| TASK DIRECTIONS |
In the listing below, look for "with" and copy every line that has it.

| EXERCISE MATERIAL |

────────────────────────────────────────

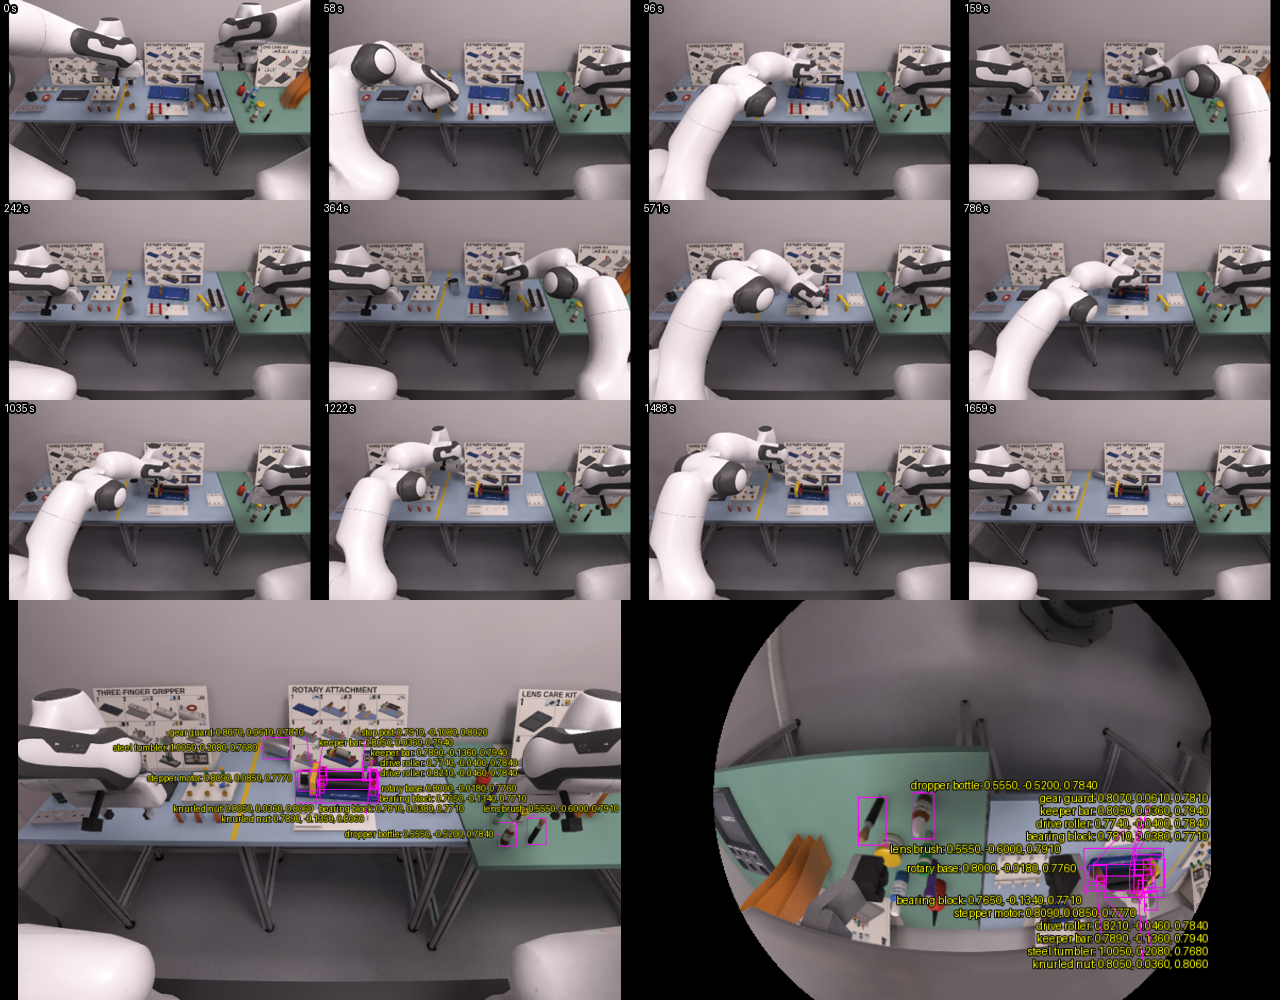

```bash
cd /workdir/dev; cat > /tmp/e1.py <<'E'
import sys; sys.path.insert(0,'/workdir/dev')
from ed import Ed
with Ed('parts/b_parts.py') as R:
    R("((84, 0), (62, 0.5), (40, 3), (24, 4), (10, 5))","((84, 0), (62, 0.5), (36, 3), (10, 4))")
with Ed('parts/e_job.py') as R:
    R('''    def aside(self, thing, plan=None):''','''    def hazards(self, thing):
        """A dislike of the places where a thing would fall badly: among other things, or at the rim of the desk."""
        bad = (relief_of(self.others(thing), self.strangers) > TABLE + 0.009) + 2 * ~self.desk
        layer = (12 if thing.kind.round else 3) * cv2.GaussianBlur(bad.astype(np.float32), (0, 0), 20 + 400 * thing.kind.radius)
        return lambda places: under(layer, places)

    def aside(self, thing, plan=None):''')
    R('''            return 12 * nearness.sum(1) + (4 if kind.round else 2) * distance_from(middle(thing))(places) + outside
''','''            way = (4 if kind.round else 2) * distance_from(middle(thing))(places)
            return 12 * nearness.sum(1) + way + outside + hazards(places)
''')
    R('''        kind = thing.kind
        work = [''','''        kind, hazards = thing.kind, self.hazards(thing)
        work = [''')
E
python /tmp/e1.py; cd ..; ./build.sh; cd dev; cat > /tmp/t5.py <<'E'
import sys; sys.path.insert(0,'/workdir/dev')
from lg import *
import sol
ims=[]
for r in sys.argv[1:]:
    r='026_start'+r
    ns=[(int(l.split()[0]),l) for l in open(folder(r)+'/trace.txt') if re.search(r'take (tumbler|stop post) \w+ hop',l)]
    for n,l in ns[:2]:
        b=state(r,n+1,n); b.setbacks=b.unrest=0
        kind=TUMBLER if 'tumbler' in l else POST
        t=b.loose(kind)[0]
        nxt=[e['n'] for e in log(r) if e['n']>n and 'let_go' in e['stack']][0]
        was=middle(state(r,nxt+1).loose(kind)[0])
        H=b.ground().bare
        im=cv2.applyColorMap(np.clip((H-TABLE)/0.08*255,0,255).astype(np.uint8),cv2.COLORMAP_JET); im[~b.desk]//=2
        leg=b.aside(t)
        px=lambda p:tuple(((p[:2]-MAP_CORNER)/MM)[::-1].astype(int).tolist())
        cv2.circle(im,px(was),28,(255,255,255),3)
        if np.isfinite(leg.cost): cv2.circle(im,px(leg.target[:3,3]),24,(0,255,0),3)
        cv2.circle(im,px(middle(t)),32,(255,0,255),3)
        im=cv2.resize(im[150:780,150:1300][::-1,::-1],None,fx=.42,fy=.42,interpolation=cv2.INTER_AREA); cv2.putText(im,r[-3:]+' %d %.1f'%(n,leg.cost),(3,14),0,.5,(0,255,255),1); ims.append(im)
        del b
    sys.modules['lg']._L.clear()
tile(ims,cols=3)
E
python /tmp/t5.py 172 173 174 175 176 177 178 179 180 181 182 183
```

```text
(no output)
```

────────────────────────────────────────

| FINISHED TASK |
with Ed('parts/b_parts.py') as R:
with Ed('parts/e_job.py') as R:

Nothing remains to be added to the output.